Naturalmente a questa una domanda è impossibile rispondere. Essa lancia però una sfida giusta, che accetto senza pretendere di fornire un canone, che sarebbe comunque insoddisfacente alla luce delle tante facce di un Novecento segnato da una pluralità di eventi importanti. 

Quello che posso fare è piuttosto offrire una discussione ragionata di argomenti e quindi di titoli che sarebbe opportuno leggere, e far leggere, e non solo e non tanto agli studenti. L’idea è quella di fornire così un panorama di opere “importanti” nella speranza di aiutare i docenti a impostare degli approfondimenti di grande interesse o a ritagliare dei percorsi, anche modificabili nel tempo, che combinino sguardi e prospettive che sarebbe necessario avere tutti presenti, anche se so bene che ciò non è possibile nemmeno allo storico di mestiere.
Libri, mi si chiede, e di libri parlerò, ma non bisogna dimenticare che sul Novecento abbiamo per fortuna a disposizione, e spesso liberamente su youtube, anche bellissimi film, documentari di alto livello (penso per esempio alla serie sulla storia della guerra fredda preparata dalla CNN o a quella sulla American Experience della PBS, ma anche alle buone produzioni RAI del passato), materiali d’epoca di grande impatto visivo, fotografie e raccolte di documenti, anch’esse spesso consultabili online.

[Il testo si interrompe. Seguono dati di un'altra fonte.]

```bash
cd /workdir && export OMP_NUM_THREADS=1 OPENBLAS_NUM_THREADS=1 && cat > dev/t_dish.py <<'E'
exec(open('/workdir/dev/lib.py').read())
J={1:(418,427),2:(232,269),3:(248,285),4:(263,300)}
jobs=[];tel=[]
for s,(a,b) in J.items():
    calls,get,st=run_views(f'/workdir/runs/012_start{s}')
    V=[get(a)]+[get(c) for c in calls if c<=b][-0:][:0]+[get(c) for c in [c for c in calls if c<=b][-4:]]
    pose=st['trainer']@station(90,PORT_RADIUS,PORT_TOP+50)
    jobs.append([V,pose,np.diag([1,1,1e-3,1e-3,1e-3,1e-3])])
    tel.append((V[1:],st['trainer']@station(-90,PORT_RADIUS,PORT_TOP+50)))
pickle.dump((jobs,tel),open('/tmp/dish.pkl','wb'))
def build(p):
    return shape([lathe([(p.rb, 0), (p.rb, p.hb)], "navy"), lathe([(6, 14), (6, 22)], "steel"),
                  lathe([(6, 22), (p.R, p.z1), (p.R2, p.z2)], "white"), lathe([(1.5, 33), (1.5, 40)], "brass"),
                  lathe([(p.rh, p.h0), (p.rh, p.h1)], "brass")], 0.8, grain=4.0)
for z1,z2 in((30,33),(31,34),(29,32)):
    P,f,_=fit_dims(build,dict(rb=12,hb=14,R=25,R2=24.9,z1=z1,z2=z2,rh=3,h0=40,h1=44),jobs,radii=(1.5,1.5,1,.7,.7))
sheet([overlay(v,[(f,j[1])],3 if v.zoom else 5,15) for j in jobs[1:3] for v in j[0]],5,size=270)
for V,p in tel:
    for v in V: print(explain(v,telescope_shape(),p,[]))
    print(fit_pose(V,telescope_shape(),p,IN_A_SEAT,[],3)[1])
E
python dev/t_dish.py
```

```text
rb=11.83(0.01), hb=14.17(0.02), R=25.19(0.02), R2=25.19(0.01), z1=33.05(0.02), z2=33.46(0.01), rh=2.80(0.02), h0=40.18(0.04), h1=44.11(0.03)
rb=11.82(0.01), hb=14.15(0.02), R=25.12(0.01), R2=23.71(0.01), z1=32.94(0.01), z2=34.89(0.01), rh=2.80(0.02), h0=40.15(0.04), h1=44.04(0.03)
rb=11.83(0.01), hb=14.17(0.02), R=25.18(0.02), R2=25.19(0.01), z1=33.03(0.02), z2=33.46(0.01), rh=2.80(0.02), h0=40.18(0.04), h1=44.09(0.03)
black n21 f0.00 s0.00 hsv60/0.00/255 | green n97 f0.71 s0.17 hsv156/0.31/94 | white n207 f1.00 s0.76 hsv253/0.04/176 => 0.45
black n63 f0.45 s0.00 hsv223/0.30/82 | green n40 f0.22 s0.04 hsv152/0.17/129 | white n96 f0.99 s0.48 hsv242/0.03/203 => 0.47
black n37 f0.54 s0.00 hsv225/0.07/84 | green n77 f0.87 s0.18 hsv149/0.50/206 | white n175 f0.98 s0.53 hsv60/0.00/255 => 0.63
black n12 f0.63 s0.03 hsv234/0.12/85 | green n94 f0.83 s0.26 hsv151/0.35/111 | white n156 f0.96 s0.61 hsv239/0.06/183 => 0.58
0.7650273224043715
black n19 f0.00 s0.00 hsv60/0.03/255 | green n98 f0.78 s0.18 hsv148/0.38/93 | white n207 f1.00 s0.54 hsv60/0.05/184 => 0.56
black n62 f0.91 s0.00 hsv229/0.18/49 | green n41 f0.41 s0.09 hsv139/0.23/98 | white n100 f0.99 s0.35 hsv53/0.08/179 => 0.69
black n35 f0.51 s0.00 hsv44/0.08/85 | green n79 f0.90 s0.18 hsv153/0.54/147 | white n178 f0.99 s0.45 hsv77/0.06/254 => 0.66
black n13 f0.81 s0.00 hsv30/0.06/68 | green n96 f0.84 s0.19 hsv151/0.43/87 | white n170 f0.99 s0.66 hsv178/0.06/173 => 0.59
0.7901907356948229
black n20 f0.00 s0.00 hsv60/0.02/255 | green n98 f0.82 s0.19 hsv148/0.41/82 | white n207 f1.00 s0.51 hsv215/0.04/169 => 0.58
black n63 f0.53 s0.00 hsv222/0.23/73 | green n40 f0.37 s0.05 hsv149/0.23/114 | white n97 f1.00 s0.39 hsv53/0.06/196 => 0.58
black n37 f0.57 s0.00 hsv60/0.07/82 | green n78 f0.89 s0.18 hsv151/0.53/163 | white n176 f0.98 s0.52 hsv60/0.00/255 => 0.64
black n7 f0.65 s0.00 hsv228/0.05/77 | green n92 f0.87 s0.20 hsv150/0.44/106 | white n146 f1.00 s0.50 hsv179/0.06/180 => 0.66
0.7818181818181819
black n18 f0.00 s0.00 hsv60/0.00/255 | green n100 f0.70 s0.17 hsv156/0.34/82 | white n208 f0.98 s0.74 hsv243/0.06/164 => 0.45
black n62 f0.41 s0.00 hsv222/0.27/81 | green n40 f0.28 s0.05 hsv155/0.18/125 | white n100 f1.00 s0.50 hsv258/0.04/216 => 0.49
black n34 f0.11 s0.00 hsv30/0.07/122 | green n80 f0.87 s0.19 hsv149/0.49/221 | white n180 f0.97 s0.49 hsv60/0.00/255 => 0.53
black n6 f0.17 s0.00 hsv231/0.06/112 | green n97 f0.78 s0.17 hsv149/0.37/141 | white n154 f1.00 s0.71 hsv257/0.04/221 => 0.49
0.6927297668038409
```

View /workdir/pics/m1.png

Una grandissima ricchezza, dunque, purtroppo “macchiata” in Italia dal fatto che essa è in buona parte non tradotta, un problema che si ripresenta anche nel caso dei libri: l’interesse dei lettori, degli intellettuali e anche degli storici italiani ha fatto sì che libri fondamentali su esperienze centrali del Novecento – cinesi, indiane, africane ecc. – non siano stati purtroppo pubblicati in italiano, con un danno grave agli orizzonti culturali del nostro paese e alla nostra capacità di leggere il mondo in cui viviamo.
Per fortuna i romanzi si traducono di più, e quindi nel campo della letteratura il danno è minore. Segnalerò inoltre lo stesso dei titoli di una mia lista ideale, anche quando essi non sono editi in Italia. Lo farò perché è importante capire che comprendere il Novecento restando in un’Europa al massimo allargata all’America settentrionale, e spesso privata della sua parte orientale, è davvero impossibile. L’Italia, l’Europa, e l’Occidente non vanno certo abbandonati, anche perché sono al centro della nostra storia e della nostra cultura, ma quello passato è stato anche il secolo della decolonizzazione, delle tragedie e poi dell’incredibile boom cinese, del fondamentalismo islamico come del “risveglio” (un termine naturalmente inadeguato) indiano e del mondo africano. Dimenticarlo rende se non ciechi certo molto miopi.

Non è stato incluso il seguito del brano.